Monday, September 7, 2009

XLP Leads The Market

Consumer Staples is a traditional defensive sector, so it's hard to believe it could be the leading sector. Nonetheless, this is what I observed.


Whenever there is a divergence between XLP and the S & P 500 Index, the market will move in the direction of XLP eventually. I didn't check whether the same holds for the past years, so maybe this is just for this rally, this year.

Good news to bulls is that the rally may continue, as XLP is in an up trend. The trend line has been tested for quite a few times.

Good news to short term bears is that for every negative divergence (XLP moves down while S & P 500 doesn't), XLP touches the trend line before developing a positive divergence and moving higher. But this time, it didn't touch the trend line yet, leaving some room for bears to speculate.

I couldn't explain this phenomena any better than the following conjecture. XLP is one of the sector ETF's that have the lowest beta. Although not equivalent, beta is related to volatility, and lower beta implies lower volatility. Lower volatility is good in the sense that the price movement will have less overshoot, thus trend lines and other technical tools may work better.

Another sector ETF having the same beta of XLP is XLU (please refer to this post for all the betas). But Utilities is a relative small sector in S & P 500, so it may not affect the market that much.
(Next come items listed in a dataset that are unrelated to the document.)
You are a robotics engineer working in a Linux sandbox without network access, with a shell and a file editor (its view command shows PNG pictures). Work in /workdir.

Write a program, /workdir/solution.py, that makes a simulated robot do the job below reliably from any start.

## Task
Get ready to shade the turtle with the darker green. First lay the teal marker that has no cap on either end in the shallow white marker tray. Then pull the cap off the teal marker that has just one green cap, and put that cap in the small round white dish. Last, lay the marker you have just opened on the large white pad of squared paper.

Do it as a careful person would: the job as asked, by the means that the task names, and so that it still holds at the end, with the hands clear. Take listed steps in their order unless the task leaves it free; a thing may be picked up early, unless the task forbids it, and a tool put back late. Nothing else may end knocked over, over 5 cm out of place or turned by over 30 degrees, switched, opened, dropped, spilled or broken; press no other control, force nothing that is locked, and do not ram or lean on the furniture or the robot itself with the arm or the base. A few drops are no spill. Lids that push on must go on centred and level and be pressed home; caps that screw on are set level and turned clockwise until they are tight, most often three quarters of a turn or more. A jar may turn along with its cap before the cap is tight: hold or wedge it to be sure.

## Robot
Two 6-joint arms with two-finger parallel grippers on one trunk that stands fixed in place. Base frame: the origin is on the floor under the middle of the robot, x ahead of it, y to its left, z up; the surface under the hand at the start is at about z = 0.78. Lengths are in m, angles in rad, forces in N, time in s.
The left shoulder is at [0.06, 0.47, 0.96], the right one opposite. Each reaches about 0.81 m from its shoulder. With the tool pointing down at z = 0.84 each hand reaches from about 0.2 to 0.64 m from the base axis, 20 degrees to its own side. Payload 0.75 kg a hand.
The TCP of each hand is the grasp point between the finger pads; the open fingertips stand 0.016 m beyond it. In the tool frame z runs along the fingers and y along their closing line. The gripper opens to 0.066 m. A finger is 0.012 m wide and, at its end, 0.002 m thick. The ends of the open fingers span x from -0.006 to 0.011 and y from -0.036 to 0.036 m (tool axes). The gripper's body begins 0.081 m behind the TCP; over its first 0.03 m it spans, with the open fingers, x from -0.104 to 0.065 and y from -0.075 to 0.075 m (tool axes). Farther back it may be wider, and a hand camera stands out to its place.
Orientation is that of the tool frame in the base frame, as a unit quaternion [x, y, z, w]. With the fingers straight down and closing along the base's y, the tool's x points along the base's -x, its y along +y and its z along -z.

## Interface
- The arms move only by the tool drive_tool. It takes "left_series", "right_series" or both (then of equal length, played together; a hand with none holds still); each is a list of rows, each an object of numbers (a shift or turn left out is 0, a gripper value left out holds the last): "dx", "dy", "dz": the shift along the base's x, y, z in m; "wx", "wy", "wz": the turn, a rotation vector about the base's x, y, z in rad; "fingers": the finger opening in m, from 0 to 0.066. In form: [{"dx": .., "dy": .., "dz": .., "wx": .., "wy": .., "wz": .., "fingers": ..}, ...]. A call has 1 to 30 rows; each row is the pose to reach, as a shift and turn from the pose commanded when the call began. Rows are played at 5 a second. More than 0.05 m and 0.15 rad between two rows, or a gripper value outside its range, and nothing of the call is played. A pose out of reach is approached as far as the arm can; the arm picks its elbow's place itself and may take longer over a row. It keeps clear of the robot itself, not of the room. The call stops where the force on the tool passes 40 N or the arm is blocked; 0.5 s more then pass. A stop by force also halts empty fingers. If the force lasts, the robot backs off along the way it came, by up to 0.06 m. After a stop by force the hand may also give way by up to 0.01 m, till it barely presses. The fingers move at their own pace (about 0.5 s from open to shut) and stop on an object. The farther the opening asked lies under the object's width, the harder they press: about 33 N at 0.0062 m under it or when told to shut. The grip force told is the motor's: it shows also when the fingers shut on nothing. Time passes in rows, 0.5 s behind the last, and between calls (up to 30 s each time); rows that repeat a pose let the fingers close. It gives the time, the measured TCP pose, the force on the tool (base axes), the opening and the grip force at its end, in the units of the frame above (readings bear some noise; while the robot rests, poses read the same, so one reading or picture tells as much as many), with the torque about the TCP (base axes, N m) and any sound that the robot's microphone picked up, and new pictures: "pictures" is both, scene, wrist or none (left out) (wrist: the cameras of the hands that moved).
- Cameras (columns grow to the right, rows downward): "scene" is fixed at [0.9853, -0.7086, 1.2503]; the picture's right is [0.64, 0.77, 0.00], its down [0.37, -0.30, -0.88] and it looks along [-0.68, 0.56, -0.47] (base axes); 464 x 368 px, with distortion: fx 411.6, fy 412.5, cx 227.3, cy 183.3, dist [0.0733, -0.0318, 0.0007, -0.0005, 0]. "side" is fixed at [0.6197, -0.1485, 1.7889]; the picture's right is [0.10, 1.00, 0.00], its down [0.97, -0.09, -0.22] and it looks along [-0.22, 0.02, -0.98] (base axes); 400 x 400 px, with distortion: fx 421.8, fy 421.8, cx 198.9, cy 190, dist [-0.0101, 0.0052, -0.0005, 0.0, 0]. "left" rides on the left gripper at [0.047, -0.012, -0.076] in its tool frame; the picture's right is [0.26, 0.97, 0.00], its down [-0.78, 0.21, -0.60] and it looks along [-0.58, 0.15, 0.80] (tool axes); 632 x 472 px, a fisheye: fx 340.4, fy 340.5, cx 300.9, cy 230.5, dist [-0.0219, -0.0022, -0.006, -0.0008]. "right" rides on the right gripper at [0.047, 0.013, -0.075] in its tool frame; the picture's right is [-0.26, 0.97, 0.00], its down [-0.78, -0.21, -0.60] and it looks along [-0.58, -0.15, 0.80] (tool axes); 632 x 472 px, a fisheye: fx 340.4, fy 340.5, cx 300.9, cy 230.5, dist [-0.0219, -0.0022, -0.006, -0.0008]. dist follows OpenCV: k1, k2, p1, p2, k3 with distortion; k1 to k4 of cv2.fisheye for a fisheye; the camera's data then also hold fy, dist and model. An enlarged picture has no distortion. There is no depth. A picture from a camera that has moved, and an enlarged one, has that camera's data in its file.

Health Care is also a traditional defense sector. If you look at the chart of XLV, you may see similar divergences, but there is no such trend line. My explanation for this is that bio-techs, a highly speculative sub-sector, is a part of Health Care, and it may blur the volatility and invalidate the analysis.

Please leave some words here if you have a better theory for this, or if you see any cracks in mine. I'd like to understand this better to know whether we can exploit this in future.